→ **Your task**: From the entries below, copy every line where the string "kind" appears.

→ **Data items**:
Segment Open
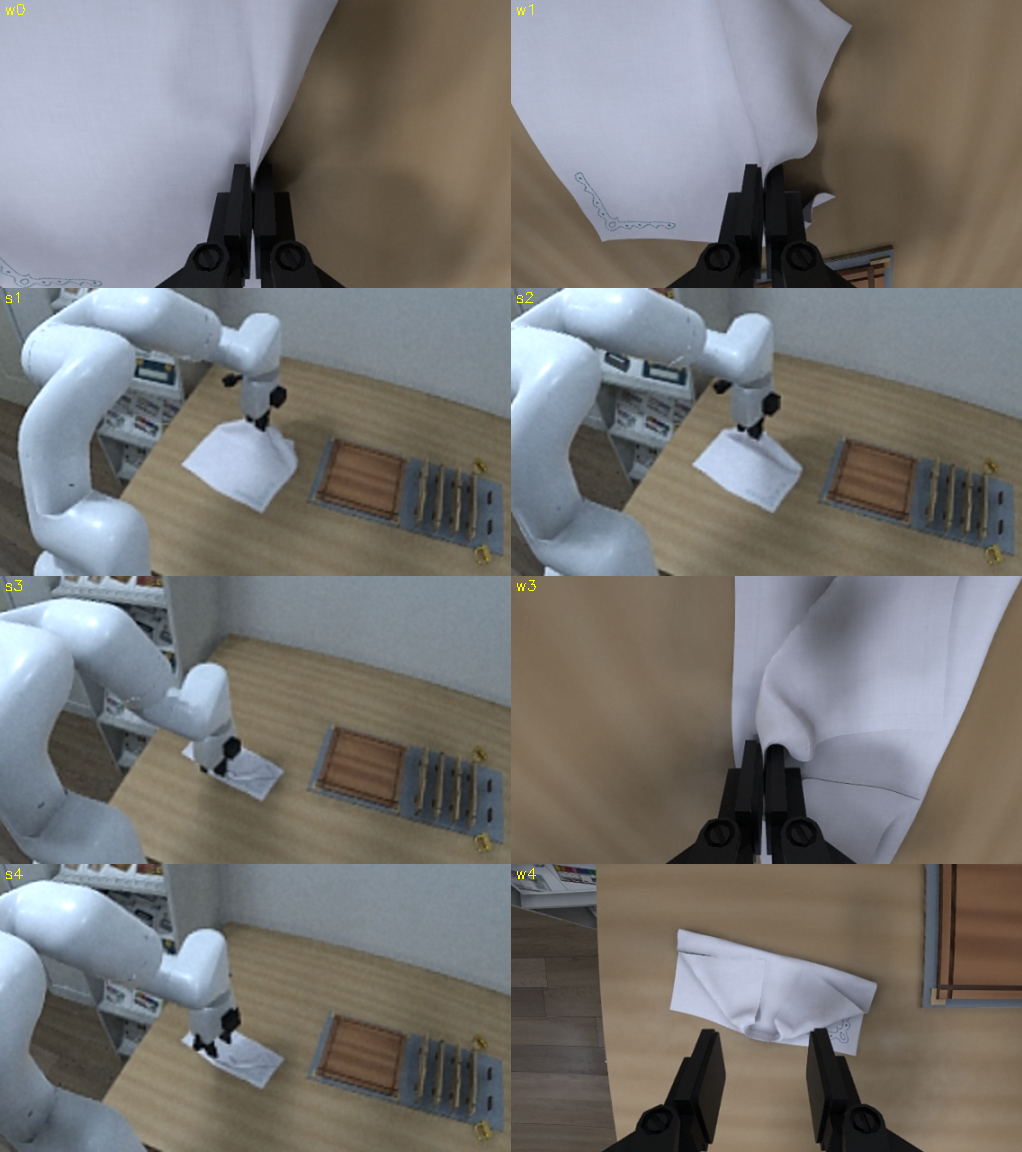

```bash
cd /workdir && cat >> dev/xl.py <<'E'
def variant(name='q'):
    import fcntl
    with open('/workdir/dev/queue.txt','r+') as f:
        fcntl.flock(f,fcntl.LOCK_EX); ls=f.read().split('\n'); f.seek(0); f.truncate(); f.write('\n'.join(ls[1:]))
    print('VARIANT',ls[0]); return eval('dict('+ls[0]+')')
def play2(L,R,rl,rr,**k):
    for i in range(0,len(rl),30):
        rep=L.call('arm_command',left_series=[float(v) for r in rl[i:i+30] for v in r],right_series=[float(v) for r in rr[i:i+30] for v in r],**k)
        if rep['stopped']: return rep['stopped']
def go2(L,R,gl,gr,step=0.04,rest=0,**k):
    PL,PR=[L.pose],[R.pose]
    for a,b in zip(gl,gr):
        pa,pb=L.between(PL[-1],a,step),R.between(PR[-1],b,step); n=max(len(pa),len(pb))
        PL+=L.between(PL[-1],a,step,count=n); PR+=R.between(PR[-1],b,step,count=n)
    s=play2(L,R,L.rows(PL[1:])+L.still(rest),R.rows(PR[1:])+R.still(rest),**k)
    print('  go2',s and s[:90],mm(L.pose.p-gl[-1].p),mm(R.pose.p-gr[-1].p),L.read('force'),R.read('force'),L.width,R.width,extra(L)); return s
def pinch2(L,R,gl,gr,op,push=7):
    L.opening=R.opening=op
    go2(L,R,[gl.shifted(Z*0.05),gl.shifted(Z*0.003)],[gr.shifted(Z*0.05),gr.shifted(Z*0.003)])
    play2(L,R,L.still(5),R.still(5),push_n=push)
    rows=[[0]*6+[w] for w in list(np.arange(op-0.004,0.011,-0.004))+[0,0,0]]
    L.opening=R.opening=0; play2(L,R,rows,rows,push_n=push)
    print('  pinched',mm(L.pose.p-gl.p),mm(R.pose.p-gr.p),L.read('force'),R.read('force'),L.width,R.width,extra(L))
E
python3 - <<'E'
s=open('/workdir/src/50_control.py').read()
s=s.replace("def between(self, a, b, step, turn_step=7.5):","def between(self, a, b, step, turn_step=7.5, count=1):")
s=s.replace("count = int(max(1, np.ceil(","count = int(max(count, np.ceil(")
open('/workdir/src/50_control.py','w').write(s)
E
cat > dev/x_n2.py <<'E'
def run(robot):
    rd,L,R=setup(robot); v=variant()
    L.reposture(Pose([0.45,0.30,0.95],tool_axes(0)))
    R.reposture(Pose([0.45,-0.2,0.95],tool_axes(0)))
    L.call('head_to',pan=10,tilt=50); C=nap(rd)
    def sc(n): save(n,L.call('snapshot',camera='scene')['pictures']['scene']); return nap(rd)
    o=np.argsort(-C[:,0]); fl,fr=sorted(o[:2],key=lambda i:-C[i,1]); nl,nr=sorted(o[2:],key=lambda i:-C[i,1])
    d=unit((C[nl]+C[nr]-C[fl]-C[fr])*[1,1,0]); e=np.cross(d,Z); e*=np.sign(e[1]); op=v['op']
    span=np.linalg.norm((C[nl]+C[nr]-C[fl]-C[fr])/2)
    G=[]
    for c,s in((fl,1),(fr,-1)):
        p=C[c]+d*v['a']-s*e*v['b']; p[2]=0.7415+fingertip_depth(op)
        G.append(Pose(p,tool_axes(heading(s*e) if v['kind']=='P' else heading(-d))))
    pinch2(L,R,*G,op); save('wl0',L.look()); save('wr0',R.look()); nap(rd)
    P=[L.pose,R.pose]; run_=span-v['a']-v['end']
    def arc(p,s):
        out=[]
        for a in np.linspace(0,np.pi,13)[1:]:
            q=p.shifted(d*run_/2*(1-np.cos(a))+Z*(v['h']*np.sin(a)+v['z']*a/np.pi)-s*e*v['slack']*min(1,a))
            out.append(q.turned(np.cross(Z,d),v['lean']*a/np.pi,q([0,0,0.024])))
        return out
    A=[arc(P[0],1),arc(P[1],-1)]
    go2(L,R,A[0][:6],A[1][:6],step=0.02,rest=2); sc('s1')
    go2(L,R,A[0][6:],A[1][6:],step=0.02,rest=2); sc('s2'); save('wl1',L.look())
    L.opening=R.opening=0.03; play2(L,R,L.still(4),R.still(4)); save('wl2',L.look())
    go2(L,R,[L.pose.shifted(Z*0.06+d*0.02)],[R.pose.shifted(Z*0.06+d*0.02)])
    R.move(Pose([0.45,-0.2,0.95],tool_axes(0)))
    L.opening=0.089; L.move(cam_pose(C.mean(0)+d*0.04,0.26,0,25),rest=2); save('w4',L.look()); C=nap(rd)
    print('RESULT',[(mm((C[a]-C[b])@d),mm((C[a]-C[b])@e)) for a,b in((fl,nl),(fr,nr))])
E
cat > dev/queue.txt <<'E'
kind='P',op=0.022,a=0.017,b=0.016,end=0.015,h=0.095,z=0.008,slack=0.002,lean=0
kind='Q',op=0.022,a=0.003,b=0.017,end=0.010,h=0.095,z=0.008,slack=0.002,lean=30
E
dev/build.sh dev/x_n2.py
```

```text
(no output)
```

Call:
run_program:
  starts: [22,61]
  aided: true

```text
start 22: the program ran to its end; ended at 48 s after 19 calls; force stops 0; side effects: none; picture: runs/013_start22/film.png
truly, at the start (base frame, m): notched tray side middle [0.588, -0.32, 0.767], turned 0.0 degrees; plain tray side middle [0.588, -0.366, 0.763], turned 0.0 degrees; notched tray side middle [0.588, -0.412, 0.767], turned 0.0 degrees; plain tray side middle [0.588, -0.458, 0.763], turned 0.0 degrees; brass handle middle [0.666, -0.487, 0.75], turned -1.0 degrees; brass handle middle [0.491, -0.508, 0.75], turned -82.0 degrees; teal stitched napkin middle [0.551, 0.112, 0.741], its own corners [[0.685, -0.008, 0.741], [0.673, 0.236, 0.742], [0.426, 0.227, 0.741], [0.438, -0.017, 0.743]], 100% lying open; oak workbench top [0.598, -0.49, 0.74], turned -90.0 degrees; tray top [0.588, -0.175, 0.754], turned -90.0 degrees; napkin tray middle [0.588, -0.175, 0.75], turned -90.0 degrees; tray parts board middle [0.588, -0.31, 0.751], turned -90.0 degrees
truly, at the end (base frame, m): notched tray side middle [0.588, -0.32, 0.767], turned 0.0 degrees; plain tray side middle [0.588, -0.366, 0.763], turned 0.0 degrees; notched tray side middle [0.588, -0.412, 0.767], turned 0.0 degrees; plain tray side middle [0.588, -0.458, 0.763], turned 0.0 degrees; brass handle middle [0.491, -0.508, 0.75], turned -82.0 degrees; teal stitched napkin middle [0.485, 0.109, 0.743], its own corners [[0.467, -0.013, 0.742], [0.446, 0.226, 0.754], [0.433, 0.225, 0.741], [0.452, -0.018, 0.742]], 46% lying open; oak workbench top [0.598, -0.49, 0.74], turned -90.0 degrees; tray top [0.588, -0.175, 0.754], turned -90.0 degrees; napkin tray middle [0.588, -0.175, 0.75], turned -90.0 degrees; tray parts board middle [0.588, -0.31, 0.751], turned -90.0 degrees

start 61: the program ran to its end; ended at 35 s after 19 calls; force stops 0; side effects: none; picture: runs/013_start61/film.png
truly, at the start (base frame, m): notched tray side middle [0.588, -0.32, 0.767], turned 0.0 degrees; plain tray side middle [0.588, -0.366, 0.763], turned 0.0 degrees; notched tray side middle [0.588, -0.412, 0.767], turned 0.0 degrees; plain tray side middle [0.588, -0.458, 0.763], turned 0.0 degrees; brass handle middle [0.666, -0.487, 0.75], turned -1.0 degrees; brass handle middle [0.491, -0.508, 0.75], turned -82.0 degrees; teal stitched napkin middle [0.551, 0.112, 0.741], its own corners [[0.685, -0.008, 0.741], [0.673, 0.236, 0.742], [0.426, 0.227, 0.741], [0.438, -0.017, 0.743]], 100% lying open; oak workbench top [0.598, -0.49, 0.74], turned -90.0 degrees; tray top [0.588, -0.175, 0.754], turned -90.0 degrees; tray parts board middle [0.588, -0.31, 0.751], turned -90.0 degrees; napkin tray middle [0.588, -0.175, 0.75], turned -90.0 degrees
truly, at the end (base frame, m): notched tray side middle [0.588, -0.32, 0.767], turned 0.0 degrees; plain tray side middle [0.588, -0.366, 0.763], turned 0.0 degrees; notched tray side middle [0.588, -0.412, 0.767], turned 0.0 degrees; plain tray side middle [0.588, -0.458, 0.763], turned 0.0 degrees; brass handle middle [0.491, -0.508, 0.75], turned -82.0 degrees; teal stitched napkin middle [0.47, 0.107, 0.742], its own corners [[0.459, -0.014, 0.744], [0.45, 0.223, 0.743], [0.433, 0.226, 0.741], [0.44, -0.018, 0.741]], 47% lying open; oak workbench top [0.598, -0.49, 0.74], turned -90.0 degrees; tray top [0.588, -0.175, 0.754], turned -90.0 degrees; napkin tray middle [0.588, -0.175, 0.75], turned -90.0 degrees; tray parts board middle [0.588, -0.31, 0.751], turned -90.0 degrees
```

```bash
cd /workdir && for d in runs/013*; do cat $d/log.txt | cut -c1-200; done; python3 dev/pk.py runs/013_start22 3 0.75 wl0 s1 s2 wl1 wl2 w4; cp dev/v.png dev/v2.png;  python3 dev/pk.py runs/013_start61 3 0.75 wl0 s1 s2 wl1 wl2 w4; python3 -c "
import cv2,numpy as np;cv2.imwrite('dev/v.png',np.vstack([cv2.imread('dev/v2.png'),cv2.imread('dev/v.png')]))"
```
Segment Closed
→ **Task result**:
        G.append(Pose(p,tool_axes(heading(s*e) if v['kind']=='P' else heading(-d))))
kind='P',op=0.022,a=0.017,b=0.016,end=0.015,h=0.095,z=0.008,slack=0.002,lean=0
kind='Q',op=0.022,a=0.003,b=0.017,end=0.010,h=0.095,z=0.008,slack=0.002,lean=30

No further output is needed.